Statue by William W. Story in San Francisco, California, U.S.

A memorial statue of Francis Scott Key stood in Golden Gate Park, San Francisco, in the U.S. state of California, from 1888 until 2020.

==Original monument==
The monument to Francis Scott Key was commissioned by San Francisco businessman James Lick, who donated some $60,000 for a sculpture of Key to be raised in San Francisco's Golden Gate Park. The nation's first memorial to Key, it consisted of a sculpture of the seated Key, within a travertine monument displaying text from "The Star-Spangled Banner", and surmounted by a statue of Columbia and four eagles. It was executed by sculptor William W. Story in Rome during 1885–1887, transported to San Francisco, and unveiled on July 4, 1888, near a new music stand.

In the San Francisco earthquake of 1906, the monument was damaged and, when repaired, it was re-erected in a more prominent position in the park, on the south side of the Music Concourse. In 1967 it was dismantled and taken into storage to allow further expansion of the nearby California Academy of Sciences. When restored to public view, on July 4, 1977, it was placed in yet another location, at the eastern end of the Music Concourse. In the 2010s, the city of San Francisco completed a $140,000 renovation of the Key monument.

==Removal and Monumental Reckoning==
The statue was toppled by vandals on June 19, 2020, in the wake of the murder of George Floyd. A year later, on Juneteenth 2021, sculptor Dana King unveiled Monumental Reckoning, comprising 350 sculptures encircling the plinth of the empty monument.

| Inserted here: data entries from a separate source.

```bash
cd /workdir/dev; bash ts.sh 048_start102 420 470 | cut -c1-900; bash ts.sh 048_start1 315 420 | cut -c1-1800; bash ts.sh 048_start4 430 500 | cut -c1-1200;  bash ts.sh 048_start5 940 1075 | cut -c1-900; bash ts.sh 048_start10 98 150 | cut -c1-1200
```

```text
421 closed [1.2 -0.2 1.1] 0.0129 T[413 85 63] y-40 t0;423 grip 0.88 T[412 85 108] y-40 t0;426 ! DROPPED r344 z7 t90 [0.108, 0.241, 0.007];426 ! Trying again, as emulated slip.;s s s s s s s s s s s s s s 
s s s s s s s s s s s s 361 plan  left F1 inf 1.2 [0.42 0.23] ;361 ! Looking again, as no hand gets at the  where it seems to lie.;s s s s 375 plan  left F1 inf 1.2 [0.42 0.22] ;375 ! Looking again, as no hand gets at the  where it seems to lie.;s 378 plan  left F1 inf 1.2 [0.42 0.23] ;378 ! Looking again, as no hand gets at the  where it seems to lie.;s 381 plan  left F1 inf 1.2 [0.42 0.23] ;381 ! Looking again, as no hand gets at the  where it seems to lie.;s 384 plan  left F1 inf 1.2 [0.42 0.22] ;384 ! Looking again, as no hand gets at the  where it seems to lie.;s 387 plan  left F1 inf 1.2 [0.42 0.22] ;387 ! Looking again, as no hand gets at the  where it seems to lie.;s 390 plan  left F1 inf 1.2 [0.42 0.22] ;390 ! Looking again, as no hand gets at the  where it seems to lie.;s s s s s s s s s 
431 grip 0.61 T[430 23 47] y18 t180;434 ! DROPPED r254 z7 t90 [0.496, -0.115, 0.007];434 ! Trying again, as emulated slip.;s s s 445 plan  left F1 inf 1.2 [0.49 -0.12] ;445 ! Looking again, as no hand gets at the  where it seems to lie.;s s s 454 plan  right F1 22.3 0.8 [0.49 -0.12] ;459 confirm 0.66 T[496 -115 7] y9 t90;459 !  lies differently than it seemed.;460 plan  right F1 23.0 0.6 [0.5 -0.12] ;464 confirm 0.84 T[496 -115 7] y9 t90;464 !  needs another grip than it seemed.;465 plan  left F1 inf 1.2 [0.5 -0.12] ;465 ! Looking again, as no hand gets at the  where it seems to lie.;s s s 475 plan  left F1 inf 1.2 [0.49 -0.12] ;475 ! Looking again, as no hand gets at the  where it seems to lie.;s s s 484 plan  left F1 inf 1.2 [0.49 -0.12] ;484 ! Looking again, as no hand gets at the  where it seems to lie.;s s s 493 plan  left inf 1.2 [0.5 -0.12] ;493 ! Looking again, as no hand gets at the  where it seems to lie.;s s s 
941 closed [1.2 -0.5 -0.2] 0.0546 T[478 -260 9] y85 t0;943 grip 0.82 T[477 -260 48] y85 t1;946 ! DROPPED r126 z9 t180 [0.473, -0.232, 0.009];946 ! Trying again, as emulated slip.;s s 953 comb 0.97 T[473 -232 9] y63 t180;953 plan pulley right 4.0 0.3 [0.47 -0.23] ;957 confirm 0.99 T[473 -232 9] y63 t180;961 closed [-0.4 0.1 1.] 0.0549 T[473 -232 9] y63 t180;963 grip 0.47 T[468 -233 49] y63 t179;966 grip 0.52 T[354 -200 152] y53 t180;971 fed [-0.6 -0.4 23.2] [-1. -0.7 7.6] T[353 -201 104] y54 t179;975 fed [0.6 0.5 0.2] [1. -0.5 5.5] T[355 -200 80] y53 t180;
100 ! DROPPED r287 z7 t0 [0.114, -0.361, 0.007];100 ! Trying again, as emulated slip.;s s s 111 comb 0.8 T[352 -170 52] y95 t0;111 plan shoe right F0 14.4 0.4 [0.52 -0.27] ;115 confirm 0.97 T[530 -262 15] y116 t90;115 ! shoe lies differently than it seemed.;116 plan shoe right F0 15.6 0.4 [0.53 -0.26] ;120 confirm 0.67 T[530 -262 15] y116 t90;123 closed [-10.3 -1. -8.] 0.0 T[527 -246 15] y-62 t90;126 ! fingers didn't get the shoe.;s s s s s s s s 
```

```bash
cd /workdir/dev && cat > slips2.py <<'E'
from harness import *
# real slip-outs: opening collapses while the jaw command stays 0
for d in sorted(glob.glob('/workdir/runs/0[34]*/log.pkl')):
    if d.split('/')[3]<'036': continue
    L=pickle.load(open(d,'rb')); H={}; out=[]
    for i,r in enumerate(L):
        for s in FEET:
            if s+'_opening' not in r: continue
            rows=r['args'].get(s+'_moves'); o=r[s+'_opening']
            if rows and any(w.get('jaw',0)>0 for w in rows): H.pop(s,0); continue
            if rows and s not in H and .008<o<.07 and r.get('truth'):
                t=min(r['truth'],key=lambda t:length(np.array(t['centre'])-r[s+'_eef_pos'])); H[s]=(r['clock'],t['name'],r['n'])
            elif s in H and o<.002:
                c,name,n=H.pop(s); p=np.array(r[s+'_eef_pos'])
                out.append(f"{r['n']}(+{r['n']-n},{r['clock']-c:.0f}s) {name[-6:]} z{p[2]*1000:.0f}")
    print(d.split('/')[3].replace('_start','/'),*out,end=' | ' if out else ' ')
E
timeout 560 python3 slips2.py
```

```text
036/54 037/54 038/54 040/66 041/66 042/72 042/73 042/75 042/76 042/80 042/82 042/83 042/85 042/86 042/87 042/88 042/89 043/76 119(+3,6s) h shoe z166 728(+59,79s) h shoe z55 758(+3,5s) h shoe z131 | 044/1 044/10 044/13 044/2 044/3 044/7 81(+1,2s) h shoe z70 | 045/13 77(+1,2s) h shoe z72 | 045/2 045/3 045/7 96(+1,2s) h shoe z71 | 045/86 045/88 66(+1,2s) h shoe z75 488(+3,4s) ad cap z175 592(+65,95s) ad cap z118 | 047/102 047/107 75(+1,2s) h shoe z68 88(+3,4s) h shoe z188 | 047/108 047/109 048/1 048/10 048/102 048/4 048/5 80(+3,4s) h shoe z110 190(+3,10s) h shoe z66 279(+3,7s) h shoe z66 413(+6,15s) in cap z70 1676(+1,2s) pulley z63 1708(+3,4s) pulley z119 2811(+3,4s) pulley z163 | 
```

These 4 feet (1.2 meters) high sculptures represented the first Africans kidnapped from their homeland in Angola and sold into chattel slavery in Virginia in 1619. The words "Lift Every Voice" were also installed above the Spreckels Temple of Music in honor of the civil rights activist James Weldon Johnson, author of "Lift Every Voice and Sing", a hymn often referred to as the "Black national anthem". The sculptures stood until early 2024.